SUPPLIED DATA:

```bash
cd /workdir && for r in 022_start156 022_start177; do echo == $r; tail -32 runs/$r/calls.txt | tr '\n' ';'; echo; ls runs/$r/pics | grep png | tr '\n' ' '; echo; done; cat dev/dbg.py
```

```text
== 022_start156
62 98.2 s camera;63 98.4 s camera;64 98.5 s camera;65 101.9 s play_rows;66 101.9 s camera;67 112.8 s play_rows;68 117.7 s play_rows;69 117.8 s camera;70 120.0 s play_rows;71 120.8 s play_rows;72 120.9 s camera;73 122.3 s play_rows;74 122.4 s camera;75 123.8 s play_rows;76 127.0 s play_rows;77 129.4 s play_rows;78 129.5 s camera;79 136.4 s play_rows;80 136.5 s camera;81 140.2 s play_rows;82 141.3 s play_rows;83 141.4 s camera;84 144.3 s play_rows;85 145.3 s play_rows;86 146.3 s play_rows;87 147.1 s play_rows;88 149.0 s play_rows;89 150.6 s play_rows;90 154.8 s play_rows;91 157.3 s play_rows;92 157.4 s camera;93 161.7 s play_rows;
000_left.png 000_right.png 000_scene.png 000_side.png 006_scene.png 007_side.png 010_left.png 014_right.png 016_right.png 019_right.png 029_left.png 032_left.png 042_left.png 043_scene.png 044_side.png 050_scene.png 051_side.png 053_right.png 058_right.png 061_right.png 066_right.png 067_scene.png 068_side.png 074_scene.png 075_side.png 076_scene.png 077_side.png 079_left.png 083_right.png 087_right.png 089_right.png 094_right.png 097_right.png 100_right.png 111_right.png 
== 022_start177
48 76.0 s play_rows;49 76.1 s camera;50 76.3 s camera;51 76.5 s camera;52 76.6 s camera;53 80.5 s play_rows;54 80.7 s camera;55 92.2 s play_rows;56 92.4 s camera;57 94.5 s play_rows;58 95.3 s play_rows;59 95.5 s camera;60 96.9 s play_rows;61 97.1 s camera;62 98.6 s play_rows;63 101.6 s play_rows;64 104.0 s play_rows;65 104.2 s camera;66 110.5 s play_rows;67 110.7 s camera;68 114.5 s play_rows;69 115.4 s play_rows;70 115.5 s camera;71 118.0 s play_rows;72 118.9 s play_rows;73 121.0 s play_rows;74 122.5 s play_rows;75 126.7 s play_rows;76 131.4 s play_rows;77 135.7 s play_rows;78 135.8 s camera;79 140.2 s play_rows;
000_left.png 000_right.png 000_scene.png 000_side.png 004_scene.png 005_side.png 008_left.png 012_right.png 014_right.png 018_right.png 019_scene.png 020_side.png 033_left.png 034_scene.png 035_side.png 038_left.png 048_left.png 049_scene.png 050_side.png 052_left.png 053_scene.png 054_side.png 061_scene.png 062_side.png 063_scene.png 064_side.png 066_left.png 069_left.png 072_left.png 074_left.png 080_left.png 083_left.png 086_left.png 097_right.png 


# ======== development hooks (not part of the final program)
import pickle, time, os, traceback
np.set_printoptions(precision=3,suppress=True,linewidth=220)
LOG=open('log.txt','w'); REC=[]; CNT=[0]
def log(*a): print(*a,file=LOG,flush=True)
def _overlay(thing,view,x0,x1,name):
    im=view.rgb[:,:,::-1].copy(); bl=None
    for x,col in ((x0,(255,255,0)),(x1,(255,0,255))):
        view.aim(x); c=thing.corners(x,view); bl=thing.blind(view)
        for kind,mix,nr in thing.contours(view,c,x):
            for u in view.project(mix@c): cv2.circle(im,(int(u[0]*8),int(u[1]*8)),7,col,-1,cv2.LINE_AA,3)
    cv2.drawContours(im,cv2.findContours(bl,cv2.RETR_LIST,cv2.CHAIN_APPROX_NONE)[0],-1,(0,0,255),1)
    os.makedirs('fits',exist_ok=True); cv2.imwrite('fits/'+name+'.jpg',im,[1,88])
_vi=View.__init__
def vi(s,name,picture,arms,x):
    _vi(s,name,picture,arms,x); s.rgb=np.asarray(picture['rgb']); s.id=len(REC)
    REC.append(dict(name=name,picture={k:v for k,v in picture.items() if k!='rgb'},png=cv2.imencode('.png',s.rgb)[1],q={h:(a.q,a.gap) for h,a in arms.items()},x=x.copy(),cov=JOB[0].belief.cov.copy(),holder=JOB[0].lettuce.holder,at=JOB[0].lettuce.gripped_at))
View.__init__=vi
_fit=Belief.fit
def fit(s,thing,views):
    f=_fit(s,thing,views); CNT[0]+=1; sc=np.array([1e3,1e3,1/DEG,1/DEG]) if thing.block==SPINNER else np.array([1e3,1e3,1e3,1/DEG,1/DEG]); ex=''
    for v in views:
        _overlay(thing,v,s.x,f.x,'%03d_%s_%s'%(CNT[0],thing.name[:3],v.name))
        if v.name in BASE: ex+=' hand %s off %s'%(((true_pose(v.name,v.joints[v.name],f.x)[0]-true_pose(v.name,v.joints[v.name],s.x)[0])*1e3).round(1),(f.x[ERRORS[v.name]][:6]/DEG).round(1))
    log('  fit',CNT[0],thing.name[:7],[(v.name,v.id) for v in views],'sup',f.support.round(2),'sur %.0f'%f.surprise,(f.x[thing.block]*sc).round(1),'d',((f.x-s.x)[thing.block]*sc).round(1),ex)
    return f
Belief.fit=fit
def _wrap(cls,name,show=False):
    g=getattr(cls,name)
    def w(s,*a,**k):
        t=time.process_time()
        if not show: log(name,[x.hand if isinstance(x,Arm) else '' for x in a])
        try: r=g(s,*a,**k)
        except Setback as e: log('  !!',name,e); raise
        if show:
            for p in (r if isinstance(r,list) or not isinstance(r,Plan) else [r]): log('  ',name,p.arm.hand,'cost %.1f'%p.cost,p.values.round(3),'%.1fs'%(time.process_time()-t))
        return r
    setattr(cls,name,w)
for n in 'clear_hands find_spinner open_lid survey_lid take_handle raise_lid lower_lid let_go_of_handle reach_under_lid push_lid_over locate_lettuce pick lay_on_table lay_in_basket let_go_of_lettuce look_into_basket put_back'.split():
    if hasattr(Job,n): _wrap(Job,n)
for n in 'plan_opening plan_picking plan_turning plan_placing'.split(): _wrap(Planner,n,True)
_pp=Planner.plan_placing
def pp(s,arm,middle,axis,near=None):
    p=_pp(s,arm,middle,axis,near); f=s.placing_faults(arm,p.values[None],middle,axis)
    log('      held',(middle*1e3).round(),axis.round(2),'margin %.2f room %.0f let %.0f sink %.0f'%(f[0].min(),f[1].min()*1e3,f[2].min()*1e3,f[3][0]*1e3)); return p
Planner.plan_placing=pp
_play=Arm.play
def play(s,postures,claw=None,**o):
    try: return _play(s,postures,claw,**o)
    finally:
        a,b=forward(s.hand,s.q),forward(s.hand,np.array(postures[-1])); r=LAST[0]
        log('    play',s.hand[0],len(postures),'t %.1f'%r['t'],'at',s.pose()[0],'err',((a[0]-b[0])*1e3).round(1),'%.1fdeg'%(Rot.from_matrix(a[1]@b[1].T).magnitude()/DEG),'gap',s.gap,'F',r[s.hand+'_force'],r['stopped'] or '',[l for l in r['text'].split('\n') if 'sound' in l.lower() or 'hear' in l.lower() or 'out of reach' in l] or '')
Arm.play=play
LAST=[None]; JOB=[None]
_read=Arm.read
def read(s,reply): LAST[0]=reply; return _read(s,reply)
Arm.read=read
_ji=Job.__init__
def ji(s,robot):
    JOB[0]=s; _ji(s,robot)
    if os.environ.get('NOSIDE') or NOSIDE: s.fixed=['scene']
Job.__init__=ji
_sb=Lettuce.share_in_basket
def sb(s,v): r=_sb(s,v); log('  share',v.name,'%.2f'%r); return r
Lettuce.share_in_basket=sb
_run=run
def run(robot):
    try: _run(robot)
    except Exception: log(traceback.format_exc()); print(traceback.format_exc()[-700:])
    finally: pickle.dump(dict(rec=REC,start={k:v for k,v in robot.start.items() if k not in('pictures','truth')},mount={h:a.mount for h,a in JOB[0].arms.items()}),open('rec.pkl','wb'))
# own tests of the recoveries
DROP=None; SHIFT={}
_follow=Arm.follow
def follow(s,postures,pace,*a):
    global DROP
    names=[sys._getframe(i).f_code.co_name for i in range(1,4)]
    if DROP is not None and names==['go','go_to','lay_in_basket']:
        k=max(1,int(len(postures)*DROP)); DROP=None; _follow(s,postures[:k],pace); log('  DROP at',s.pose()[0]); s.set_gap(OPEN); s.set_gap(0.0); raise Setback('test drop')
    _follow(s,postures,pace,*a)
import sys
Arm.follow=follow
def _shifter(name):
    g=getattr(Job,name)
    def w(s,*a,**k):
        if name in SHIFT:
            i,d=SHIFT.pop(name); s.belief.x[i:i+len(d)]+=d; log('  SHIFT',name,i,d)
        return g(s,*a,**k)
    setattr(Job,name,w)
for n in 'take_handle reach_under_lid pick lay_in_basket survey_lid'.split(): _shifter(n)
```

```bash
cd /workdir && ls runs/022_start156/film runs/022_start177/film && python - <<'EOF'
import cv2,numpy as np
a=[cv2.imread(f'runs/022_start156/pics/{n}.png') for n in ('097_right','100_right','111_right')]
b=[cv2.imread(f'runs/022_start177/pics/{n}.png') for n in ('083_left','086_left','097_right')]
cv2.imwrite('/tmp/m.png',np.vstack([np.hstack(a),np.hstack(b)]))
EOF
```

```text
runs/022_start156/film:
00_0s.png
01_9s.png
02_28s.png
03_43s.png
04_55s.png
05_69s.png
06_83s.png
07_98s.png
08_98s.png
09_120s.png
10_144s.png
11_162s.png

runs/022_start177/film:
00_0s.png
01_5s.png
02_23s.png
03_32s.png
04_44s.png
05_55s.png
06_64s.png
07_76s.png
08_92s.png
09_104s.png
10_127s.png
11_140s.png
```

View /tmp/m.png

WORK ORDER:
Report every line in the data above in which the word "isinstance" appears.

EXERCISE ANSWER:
        if not show: log(name,[x.hand if isinstance(x,Arm) else '' for x in a])
            for p in (r if isinstance(r,list) or not isinstance(r,Plan) else [r]): log('  ',name,p.arm.hand,'cost %.1f'%p.cost,p.values.round(3),'%.1fs'%(time.process_time()-t))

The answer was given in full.